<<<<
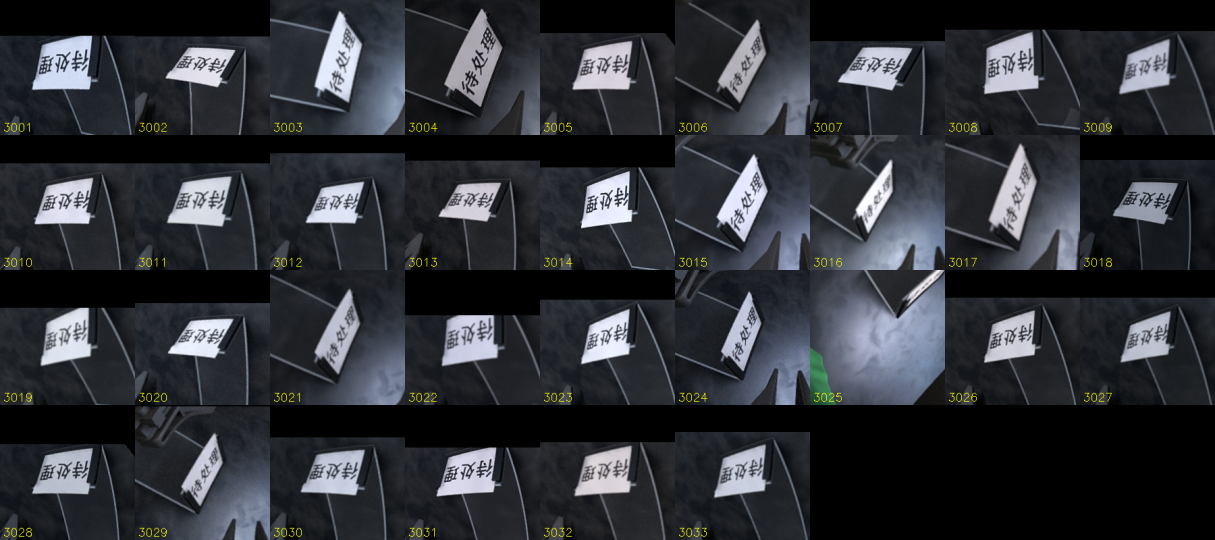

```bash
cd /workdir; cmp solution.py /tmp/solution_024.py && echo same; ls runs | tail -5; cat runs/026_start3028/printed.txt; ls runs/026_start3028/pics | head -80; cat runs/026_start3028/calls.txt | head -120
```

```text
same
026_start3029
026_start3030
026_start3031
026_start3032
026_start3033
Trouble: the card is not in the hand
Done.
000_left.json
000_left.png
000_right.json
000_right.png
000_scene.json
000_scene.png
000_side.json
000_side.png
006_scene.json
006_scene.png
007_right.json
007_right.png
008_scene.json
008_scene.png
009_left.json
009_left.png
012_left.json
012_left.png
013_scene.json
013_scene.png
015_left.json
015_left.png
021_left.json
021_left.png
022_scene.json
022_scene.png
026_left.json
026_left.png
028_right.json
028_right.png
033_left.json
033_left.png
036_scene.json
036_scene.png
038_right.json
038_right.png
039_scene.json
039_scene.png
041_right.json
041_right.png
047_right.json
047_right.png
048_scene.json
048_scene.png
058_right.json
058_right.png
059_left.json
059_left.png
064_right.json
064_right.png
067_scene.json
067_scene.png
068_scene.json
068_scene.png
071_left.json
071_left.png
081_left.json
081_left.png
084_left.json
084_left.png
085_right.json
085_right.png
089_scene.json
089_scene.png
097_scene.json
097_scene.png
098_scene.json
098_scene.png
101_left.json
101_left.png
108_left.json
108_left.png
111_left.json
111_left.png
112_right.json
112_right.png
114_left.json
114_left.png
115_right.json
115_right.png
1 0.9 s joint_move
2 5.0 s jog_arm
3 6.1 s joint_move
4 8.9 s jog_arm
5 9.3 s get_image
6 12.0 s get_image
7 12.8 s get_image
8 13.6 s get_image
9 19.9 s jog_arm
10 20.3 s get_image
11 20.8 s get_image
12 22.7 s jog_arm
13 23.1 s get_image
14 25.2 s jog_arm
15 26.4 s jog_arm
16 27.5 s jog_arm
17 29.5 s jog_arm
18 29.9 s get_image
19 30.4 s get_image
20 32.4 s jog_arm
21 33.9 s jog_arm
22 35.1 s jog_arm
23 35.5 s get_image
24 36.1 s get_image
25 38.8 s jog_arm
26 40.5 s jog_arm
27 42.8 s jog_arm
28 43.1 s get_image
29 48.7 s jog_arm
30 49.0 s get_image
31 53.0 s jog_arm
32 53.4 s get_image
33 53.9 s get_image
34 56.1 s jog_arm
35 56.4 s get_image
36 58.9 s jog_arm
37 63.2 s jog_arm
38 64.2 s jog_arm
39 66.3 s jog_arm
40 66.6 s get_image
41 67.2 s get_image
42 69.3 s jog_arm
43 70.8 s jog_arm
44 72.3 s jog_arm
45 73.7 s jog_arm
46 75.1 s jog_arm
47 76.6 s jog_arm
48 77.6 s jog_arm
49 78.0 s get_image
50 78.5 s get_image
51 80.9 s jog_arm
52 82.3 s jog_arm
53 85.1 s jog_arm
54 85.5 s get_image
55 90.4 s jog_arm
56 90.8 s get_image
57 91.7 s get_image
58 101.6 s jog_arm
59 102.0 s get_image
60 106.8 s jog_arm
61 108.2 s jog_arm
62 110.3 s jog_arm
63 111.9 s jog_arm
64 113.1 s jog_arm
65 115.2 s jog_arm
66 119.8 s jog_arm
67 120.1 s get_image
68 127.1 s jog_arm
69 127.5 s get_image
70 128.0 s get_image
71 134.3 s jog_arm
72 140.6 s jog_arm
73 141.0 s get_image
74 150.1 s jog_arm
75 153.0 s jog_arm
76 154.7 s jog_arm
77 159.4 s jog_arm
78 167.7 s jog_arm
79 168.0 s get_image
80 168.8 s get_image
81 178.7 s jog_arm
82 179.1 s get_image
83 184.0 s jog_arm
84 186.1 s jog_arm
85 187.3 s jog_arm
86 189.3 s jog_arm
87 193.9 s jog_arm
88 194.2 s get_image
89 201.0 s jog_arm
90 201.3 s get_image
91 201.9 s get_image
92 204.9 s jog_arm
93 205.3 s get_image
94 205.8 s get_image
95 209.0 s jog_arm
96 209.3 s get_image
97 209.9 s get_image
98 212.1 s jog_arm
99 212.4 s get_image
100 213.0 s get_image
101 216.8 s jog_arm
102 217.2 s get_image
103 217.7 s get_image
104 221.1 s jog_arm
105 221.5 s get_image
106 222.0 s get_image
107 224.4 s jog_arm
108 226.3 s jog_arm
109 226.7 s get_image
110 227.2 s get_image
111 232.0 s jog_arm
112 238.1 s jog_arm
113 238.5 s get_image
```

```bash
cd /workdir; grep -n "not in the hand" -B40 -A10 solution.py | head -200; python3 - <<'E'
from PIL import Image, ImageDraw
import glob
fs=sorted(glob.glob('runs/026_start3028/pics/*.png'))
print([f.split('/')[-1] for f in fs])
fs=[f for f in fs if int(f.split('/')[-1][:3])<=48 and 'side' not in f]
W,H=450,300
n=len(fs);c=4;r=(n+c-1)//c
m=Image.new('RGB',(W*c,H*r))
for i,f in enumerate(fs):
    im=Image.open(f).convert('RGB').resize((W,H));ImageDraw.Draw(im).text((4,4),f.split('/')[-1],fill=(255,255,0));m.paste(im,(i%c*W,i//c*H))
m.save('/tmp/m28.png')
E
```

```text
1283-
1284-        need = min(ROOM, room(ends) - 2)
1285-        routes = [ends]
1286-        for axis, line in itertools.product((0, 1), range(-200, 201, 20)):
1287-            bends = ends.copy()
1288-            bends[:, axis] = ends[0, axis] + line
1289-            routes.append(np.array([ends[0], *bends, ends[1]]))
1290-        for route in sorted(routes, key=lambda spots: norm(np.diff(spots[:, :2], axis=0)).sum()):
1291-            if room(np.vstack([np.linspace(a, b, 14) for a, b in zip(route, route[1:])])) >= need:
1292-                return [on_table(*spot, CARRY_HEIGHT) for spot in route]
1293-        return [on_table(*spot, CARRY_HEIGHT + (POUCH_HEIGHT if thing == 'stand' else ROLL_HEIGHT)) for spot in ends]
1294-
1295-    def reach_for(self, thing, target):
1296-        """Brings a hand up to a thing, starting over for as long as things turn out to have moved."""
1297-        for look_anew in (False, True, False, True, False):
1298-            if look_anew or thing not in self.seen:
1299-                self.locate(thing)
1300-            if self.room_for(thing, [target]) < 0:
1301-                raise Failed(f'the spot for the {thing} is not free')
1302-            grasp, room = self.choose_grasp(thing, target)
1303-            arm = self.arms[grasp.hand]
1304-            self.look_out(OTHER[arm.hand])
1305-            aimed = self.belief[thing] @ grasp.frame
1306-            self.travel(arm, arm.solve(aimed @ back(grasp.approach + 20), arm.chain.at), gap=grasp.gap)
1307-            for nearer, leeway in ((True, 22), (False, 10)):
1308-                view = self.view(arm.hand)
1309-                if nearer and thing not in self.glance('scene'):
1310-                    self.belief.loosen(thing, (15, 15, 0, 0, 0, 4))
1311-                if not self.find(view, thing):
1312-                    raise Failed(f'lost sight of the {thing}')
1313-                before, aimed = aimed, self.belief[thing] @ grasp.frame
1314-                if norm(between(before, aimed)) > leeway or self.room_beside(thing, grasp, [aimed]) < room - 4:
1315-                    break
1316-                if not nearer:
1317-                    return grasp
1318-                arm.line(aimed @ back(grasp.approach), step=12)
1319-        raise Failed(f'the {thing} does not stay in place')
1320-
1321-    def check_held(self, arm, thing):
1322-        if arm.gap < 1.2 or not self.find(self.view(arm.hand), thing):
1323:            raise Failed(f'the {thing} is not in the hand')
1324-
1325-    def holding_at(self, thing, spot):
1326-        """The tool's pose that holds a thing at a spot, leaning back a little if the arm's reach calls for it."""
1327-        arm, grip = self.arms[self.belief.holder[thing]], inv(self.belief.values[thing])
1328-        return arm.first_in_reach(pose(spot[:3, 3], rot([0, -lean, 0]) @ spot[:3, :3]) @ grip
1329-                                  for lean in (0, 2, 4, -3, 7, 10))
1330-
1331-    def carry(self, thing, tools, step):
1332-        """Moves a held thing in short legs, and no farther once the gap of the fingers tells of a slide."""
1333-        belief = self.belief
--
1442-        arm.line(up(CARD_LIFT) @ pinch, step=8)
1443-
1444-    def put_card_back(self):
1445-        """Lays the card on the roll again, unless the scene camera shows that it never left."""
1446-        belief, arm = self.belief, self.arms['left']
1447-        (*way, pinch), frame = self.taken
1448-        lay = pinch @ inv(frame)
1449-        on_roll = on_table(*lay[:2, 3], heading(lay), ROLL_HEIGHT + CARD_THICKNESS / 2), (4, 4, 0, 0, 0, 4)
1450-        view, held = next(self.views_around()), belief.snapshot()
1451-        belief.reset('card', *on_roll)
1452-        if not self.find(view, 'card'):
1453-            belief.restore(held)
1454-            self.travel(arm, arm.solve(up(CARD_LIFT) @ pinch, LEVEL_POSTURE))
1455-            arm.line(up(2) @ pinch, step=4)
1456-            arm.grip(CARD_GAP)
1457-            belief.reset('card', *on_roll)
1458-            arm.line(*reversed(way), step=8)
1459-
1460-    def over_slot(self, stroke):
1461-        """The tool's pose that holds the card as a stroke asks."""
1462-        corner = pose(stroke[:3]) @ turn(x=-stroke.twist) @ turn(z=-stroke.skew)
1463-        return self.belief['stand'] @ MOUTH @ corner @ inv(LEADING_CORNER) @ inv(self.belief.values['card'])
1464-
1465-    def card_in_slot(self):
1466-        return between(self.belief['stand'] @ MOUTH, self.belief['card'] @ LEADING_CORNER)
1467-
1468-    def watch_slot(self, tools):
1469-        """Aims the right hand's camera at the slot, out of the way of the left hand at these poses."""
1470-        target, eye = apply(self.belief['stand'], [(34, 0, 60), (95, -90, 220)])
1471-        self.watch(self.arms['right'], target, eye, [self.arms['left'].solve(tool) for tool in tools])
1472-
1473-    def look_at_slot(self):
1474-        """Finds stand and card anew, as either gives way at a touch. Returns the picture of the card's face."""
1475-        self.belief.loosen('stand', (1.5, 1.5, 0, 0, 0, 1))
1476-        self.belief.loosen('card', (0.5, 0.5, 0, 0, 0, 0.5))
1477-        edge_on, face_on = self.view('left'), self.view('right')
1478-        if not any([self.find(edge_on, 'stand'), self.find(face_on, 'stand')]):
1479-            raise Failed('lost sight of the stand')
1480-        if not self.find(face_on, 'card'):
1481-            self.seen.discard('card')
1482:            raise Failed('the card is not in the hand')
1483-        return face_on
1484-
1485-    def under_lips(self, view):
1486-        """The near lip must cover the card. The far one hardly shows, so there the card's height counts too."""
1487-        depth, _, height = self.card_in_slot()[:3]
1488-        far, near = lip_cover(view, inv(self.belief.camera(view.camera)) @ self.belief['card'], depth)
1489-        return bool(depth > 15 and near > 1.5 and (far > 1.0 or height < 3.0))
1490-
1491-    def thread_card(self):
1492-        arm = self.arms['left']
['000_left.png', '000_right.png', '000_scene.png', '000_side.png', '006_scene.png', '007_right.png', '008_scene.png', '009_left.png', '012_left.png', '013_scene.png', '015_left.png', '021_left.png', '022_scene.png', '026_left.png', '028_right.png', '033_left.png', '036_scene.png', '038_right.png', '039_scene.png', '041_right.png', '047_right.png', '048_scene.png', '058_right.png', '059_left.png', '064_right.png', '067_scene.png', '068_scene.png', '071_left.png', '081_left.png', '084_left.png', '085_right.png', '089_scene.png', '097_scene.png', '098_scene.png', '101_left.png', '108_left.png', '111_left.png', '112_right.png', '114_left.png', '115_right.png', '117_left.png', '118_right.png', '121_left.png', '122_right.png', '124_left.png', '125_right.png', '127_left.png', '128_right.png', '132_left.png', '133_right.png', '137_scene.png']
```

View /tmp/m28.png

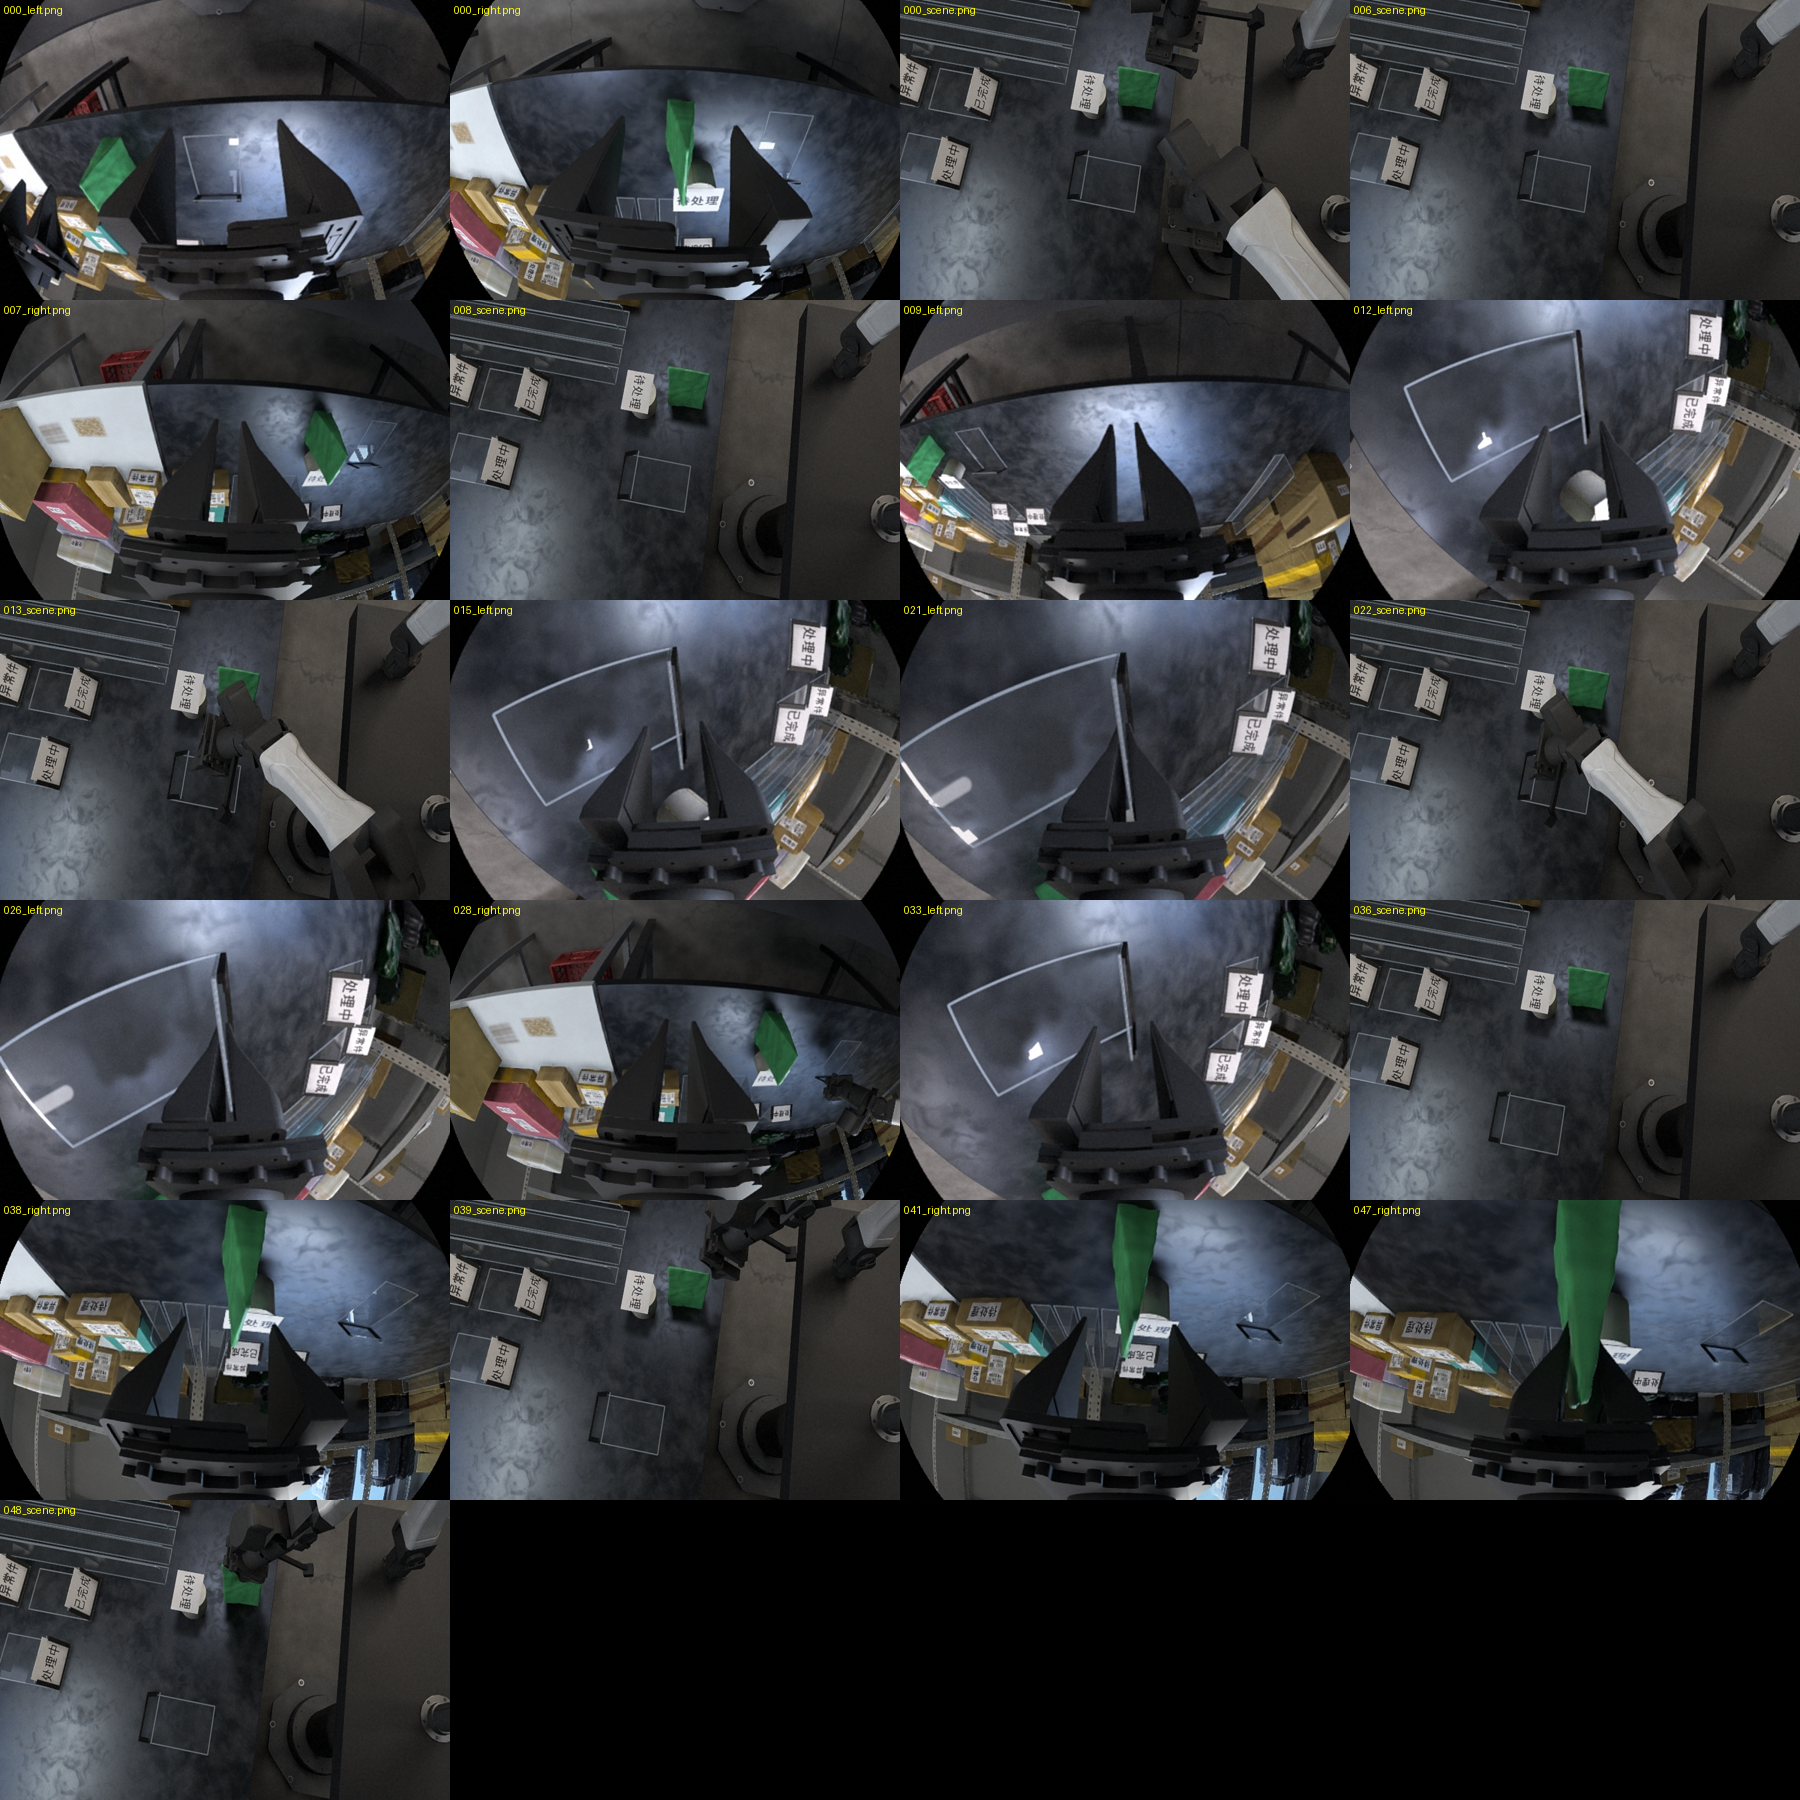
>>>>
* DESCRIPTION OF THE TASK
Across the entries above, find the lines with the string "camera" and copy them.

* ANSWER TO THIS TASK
1445-        """Lays the card on the roll again, unless the scene camera shows that it never left."""
1469-        """Aims the right hand's camera at the slot, out of the way of the left hand at these poses."""
1488-        far, near = lip_cover(view, inv(self.belief.camera(view.camera)) @ self.belief['card'], depth)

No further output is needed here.